Most fiction causes us to wonder about the fact beneath the fiction. Samuel Butler spent twenty years in the late 1800s writing The Way of All Flesh laid it on the line clearly, "Every man’s work, whether it be literature or music or pictures or architecture or anything else, is always a portrait of himself, and the more he tries to conceal himself the more clearly will his character appear in spite of him. I may very likely be condemning myself, all the time that I am writing this book, for I know that whether I like it or not I am portraying myself more surely than I am portraying any of the characters whom I set before the reader." It seems to be a safe assumption that most things we say and do reveal something about who we are.
2 Corinthians 5:17
So if anyone is in Christ, there is a new creation:
everything old has passed away;
see, everything has become new!
The danger in assuming fact within fiction comes when we allow our conclusions to limit others so we cannot see change, growth and new beginnings. I remember having a friend tell me that he had never lived with his wife or had sex with her before marriage because he had become a new creation, citing this verse, and it was not him who lived with his wife before he became a Christian. A few expressions came quickly to my mind. Namely, "whatever floats your boat" and "to each his own." If that was important for him, who was I to argue? Where I experienced the power of this verse was when I served on a reserve for 7 years on a small reserve (400 resident members) in Northern British Columbia. Many people had been pigeonholed at a very young age or by an indiscretion in early adulthood and it followed them forever no matter how their life had evolved. Many grasped this verse to cope. Even though others would not acknowledge who they were, they could themselves and they could trust in God's affirmation, on a daily basis. For those of us who have moved around enough, that such lifelong biases do not follow us, it is hard to imagine what a burden such prejudice can be.
Proper 7
June 23, 2024
Question Authority
I had these words on a bumper sticker on the back of my 1977 Dodge Monaco. Border crossing officers consistently found it worthy of comment, and often more than just comment. Timothy Leary, the LSD guru, is associated with this phrase. While others, including Carl Sagan and J.K. Rowling, have used these words, "Think for yourself and question authority" sums up Leary's teaching in a nutshell. He talks about the opportunities that we have in our contemporary culture, rather than a hunter-gatherer society where there are only two ways to think: hunter and gatherer. He questions the value of ancient understandings like "the Lord is our shepherd" saying the modern human is not a sheep but an active sensate, thinking, processing being that is free to make choices. We are not sheep like at all. His thinking extends to questioning the media (and this was before the Internet became what it is) and its influence and control of our thoughts. We have so many authorities that one would think questioning them is a necessity.
Mark 5:41-42
He took her by the hand and said to her,
“Talitha cum,” which means, “Little girl, get up!”
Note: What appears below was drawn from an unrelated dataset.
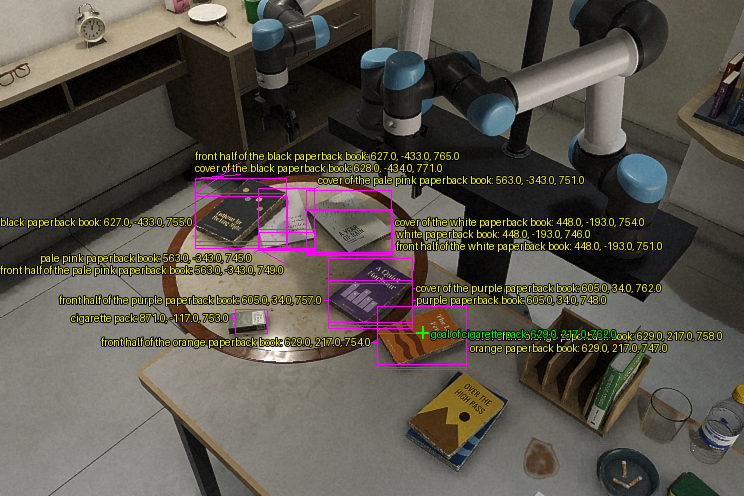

And immediately the girl got up and began to walk about
(she was twelve years of age).
At this they were overcome with amazement.
A function of many of the miracle stories is the assertion of Jesus authority. In this case it led to amazement. However one could point to stories such as the cleansing of the temple, told in all four Gospels, to say that it was Jesus’ questioning of authority that led to his death. However, not many years later, the church was teaching the opposite, "Let every person be subject to the governing authorities." (Romans 13:1) I have mentioned the importance of timing in other entries in this book. I am not one that adheres much to rules that fit all situations.
Proper 8
June 30, 2024
You can't have your cake and eat it too
Not only is the precise first appearance of these words up for debate, phrases which seem to have similar intent, but use different images, appear in many languages and cultures. For instance, the French say, “You want butter, and the money of the butter” or Italians speak of “having your wine cask full, and your wife drunk.” These aphorisms all play on a situation where you clearly have two choices but are forced into one or the other. You cannot select both; you can't have it both ways.
2 Corinthians 8:15
“The one who had much did not have too much,
and the one who had little did not have too little.”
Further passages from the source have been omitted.